Would a Fraud Bounty Have Exposed Madoff Years Ago?
Laura Goldman is a money manager who claims to have figured out back in the 1990’s, in the space of about 45 minutes, that Bernie Madoff was a fraud.
In this Fox Business interview, she discusses (very entertainingly) her encounters with Madoff. At the time, Goldman worked for Paine Webber (remember them?):
He was buying stocks and also trading options against the stocks, O.K.? And the thing is, my previous office had been in the Philadelphia Stock Exchange. I’m from Philadelphia, so I knew many of the market players in options in Philly. It’s too hard to track the trading of Microsoft, but it’s much easier for me to track the trading of the options. So I talked to the president of the Philadelphia Stock Exchange at that time, his name was Nick Giordano; I talked to big market makers like Susquehana, and none of them were doing business with Bernie Madoff. So I was a little curious about it. And then Bernie came back and told me that he was trading the options in Europe. Well, that didn’t really make sense to me, because trading in Europe is usually much more expensive than trading in the United States, especially for American stocks. So I said to myself, I don’t need this headache now. It basically took me 45 minutes to figure out something was wrong.

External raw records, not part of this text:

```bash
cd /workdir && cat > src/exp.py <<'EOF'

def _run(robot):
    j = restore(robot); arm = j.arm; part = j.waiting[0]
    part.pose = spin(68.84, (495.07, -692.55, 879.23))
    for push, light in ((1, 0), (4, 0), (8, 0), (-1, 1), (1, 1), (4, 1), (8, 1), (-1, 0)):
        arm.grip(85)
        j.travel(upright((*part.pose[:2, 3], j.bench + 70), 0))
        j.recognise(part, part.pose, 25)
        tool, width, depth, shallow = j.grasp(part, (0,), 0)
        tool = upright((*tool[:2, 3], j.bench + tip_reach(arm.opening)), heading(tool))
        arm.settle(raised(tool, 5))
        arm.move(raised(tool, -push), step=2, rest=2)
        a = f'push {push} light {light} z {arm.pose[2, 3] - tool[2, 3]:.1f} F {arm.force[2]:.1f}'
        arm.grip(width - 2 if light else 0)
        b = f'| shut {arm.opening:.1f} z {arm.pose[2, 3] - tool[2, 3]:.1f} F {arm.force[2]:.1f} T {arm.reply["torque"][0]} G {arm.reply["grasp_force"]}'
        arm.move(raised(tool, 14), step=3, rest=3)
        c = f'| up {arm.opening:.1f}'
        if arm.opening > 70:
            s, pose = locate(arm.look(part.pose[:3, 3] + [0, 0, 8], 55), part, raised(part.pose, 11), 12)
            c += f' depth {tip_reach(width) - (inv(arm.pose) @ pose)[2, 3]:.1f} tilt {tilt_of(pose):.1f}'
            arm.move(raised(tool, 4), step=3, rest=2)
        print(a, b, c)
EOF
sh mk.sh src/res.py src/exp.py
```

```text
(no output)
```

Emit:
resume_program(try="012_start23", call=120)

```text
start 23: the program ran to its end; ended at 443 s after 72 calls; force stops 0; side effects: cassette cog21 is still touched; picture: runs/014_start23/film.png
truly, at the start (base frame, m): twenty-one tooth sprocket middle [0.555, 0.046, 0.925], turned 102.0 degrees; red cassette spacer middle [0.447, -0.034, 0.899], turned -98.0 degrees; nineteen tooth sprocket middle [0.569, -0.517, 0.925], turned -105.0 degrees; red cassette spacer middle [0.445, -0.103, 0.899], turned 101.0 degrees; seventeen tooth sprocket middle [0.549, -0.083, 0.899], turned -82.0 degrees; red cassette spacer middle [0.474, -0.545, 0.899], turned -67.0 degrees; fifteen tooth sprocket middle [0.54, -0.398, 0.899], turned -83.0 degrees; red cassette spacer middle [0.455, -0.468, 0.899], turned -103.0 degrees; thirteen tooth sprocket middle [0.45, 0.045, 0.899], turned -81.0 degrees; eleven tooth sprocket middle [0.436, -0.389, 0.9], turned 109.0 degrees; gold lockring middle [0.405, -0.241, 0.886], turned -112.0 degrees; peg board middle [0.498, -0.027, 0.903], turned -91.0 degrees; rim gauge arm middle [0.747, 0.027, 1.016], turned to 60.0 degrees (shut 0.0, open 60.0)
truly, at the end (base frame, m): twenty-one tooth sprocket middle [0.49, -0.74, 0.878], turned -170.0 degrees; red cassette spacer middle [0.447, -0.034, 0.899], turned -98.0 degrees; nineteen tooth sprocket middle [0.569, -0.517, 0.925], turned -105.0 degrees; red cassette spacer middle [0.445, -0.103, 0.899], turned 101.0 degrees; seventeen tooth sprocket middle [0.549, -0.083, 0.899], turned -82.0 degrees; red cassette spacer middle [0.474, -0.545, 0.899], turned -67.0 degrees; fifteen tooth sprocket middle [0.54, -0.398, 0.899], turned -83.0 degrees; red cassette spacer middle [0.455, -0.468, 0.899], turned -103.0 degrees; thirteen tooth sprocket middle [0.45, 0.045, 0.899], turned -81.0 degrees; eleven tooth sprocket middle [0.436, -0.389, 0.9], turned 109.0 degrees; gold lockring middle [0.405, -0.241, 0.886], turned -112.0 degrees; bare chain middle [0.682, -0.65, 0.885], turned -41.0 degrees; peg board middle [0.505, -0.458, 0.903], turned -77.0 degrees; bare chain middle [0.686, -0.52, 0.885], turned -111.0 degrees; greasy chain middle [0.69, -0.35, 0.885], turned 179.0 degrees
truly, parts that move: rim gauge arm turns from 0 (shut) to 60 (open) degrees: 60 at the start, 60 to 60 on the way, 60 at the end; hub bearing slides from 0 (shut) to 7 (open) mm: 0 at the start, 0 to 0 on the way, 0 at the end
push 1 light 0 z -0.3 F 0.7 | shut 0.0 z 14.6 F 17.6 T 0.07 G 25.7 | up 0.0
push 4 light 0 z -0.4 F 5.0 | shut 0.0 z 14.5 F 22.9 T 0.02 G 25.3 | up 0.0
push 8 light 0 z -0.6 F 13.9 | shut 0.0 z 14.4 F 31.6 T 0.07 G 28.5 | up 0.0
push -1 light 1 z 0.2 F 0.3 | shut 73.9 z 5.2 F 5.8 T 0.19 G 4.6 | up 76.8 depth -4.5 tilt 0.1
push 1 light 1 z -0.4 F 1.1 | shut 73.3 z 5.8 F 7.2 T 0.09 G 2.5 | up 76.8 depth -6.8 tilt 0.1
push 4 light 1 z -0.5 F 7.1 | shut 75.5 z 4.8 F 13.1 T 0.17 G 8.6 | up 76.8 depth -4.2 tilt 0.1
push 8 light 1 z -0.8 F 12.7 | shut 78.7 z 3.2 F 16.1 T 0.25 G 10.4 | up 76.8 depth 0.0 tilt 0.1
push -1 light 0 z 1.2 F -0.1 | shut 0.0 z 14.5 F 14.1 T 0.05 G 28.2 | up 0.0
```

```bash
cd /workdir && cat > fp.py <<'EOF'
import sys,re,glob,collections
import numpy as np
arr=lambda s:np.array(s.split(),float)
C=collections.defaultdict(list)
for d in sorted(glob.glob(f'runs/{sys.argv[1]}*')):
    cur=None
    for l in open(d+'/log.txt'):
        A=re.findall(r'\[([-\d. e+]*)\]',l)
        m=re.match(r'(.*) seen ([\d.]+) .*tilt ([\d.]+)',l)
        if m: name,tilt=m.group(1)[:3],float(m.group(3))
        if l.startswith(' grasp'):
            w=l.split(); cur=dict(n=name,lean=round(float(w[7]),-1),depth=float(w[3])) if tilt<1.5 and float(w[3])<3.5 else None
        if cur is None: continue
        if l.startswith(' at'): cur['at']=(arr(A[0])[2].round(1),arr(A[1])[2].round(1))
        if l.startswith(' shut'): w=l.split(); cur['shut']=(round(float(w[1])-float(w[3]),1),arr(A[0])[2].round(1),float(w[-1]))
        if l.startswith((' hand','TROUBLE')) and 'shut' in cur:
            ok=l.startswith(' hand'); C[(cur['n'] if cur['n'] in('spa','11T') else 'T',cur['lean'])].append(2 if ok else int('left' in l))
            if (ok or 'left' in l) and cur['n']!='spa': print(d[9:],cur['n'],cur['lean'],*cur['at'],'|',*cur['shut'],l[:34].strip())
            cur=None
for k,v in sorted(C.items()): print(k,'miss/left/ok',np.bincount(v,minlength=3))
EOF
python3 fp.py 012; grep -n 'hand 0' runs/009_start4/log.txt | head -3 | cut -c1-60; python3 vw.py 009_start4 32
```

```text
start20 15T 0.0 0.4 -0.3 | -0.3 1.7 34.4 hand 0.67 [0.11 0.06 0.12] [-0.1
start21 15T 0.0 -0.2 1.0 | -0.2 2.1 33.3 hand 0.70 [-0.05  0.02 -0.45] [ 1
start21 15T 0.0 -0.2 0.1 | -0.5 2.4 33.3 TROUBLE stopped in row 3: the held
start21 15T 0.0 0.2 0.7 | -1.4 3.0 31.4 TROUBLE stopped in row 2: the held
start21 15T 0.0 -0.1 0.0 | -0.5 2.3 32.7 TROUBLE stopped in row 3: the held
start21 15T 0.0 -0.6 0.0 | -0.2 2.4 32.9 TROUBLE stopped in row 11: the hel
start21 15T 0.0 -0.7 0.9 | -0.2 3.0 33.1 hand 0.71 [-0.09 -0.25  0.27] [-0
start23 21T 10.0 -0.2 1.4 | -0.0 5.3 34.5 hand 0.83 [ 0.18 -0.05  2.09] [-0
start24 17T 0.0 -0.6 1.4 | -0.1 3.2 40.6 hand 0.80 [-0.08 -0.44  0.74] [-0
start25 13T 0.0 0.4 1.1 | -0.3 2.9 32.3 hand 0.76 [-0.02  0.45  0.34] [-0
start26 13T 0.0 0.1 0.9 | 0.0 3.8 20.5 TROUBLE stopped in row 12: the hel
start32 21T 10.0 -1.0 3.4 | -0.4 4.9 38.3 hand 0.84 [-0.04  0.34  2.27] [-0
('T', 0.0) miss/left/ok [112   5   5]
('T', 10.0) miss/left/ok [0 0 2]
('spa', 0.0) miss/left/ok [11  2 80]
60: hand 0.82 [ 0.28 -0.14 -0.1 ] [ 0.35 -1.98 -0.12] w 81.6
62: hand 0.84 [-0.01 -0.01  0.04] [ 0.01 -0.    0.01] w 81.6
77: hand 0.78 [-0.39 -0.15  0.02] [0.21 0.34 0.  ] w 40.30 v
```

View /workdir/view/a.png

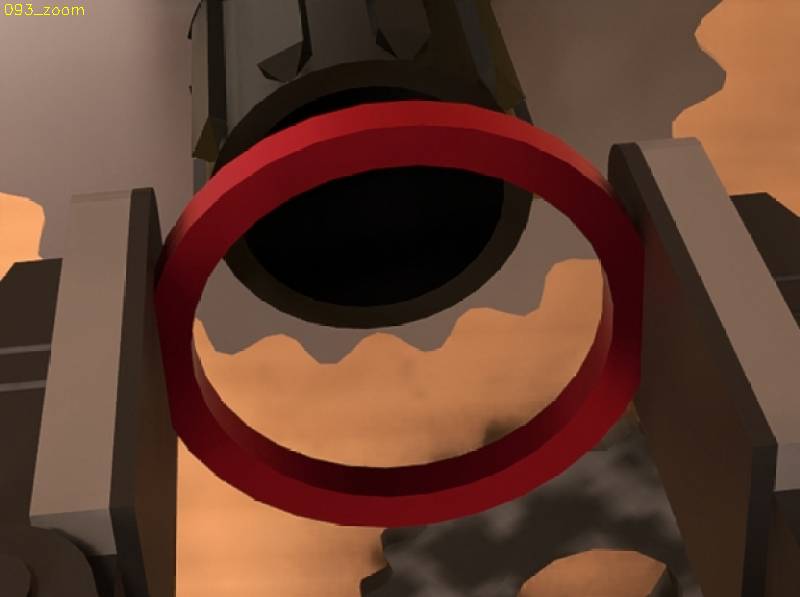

Now Goldman is agitating for regulatory change to lessen the chances of future frauds. “I am working with the S.E.C. to prevent another one,” she says. “One of my ideas is to pay a bounty for those that detect fraud. They already have one for insider trading. People on Wall Street are not Mother Teresas. They are not going to the S.E.C. unless there is something in it for them. Your friend James Altucher even says that in his Tech Ticker interview.”
Goldman is cited in this TIME article about fraud whistleblowing:
Goldman, who blew whistles on such notable investment frauds as First Jersey Securities, Bayou Hedge Fund, and Lydia Capital, among others, now has the full attention of S.E.C. Inspector Kotz‘s office. In all, Goldman says she has alerted the S.E.C. over 30 times and, despite its cold shoulder, through one means or another she has seen 25 of those tips lead to fraud charges being filed.
An S.E.C. whistleblower bounty is hardly a pipe dream; the I.R.S., among others, already pays for good info on frauds.